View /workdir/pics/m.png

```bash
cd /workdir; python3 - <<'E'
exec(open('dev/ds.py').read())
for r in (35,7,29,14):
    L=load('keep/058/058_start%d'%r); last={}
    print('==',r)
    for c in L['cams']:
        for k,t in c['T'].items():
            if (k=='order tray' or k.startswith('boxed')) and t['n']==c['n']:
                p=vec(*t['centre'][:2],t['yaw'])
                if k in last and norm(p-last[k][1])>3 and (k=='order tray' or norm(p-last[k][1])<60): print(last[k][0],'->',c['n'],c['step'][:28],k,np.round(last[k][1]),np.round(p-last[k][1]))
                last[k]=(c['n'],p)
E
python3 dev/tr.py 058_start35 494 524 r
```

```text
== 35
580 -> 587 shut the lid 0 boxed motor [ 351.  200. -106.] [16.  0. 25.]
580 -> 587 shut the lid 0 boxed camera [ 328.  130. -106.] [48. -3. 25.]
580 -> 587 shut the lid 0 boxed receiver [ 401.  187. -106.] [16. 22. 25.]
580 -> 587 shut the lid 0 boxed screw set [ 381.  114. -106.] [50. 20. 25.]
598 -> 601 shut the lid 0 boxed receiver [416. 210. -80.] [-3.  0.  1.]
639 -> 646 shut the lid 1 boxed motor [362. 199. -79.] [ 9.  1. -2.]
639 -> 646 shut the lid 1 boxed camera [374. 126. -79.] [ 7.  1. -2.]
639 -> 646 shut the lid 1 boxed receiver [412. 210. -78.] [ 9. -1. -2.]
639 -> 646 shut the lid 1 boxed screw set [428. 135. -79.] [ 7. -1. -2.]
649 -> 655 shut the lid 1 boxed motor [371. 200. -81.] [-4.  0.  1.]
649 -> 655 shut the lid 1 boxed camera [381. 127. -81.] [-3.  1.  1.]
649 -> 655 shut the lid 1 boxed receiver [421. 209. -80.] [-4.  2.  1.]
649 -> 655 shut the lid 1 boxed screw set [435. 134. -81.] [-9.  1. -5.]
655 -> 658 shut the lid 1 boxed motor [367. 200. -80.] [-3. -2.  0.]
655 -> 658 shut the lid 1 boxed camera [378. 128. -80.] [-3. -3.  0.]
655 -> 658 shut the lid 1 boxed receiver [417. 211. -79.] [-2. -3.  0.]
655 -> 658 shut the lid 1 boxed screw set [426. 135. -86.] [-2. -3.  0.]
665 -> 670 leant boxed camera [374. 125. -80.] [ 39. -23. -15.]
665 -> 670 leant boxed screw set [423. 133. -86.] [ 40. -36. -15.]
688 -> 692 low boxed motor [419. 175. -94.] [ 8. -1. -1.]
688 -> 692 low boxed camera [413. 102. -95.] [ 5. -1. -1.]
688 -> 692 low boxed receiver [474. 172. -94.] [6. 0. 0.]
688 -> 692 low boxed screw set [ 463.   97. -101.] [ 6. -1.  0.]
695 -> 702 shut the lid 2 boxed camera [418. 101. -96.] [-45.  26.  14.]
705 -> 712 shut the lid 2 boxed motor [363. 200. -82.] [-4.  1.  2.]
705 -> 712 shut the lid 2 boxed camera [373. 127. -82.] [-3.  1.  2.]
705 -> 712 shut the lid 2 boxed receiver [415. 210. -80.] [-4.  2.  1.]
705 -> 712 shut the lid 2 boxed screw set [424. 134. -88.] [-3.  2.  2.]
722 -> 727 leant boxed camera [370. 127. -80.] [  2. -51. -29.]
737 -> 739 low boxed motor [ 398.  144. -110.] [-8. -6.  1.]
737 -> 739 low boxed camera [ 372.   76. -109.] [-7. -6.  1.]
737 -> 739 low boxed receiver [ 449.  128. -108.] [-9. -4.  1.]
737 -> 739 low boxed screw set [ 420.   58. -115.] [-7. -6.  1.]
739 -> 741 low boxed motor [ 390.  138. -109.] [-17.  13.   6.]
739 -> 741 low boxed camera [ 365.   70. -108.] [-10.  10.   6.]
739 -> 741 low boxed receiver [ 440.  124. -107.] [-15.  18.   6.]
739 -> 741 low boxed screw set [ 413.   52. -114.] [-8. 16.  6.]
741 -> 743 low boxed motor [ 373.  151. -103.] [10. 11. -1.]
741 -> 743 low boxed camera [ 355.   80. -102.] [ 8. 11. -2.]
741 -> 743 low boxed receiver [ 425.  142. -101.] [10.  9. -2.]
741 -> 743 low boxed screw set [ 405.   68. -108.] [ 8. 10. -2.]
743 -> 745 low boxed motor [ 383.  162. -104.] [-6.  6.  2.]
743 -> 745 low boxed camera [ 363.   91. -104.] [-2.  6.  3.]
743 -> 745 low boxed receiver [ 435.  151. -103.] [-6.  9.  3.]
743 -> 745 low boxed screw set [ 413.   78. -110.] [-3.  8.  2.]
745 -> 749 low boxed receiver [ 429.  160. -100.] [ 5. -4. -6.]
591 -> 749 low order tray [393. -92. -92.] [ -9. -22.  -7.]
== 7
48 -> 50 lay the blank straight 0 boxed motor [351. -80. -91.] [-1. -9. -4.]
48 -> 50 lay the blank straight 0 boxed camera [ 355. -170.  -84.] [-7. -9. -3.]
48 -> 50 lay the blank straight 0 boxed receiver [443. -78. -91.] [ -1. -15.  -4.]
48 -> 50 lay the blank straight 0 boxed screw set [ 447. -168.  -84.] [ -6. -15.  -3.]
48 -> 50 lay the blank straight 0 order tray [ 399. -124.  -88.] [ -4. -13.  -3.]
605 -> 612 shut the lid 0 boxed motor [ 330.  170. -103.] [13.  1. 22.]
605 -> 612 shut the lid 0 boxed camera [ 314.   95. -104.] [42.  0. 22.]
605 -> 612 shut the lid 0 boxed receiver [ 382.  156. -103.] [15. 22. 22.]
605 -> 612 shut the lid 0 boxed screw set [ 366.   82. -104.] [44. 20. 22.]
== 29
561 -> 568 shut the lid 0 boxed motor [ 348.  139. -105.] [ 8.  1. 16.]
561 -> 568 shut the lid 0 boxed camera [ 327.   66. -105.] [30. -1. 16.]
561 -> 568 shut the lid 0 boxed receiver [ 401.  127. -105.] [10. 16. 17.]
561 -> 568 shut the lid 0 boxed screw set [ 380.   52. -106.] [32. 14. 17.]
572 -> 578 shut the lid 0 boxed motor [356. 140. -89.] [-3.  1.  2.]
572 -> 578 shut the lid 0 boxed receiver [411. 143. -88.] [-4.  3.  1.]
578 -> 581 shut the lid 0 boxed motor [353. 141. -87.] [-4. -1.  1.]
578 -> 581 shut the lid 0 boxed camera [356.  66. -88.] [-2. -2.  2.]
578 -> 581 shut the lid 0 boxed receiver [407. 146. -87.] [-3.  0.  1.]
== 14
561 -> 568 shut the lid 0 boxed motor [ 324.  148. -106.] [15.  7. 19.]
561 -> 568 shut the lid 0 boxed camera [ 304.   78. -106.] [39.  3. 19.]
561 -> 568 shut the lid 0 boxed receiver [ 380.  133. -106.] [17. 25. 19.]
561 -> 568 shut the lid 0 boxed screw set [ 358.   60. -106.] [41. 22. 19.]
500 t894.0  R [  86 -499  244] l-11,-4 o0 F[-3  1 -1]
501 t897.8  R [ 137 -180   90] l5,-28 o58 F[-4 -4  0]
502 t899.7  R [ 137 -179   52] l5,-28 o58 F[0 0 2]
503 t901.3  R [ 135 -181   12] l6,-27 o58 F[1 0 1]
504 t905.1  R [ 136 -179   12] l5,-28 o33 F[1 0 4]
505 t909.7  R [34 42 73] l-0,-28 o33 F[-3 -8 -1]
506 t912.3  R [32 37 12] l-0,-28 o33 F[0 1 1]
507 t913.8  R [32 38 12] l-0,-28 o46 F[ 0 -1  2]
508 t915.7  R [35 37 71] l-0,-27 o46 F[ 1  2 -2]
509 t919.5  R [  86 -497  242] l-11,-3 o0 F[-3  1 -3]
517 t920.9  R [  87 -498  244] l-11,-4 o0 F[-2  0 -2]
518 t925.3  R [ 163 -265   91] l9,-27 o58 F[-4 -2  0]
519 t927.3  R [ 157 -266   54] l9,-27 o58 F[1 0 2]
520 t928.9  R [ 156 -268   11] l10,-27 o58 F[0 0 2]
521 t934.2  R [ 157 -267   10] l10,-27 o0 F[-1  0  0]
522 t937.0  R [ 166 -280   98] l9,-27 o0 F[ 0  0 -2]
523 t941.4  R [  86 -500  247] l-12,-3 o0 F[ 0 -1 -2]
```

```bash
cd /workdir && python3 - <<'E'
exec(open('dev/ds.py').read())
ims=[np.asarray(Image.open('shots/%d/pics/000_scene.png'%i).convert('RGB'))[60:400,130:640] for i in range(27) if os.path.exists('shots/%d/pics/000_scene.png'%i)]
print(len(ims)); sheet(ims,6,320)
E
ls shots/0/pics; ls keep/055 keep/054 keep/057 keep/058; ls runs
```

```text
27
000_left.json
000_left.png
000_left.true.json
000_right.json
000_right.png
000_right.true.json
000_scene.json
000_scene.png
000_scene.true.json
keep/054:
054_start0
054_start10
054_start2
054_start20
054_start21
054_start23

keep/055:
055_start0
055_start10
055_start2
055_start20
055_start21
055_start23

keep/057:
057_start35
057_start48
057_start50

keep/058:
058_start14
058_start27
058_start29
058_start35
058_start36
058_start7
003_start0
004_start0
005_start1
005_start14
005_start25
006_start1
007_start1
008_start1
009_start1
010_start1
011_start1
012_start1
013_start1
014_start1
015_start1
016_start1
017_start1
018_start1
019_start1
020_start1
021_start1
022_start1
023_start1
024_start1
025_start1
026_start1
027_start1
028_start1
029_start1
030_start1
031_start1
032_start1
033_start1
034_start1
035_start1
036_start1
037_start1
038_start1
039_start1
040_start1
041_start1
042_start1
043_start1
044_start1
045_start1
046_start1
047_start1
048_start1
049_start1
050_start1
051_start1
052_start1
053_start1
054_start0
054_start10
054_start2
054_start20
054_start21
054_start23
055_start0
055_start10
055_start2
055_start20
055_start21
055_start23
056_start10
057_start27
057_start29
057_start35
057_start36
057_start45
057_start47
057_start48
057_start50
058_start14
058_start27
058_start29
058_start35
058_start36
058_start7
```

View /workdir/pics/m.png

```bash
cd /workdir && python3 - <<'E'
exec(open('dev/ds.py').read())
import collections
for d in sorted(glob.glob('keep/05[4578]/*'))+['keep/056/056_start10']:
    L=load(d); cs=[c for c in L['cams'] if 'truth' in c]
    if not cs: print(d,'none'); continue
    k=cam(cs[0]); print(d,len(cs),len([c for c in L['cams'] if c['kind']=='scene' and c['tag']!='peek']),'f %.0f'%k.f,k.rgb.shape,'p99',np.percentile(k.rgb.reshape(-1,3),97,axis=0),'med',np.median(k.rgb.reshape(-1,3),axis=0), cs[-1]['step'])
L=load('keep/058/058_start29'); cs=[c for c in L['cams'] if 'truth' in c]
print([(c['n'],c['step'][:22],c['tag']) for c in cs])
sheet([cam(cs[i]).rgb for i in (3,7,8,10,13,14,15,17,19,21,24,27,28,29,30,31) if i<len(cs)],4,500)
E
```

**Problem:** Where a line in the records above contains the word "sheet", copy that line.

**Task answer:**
print(len(ims)); sheet(ims,6,320)
sheet([cam(cs[i]).rgb for i in (3,7,8,10,13,14,15,17,19,21,24,27,28,29,30,31) if i<len(cs)],4,500)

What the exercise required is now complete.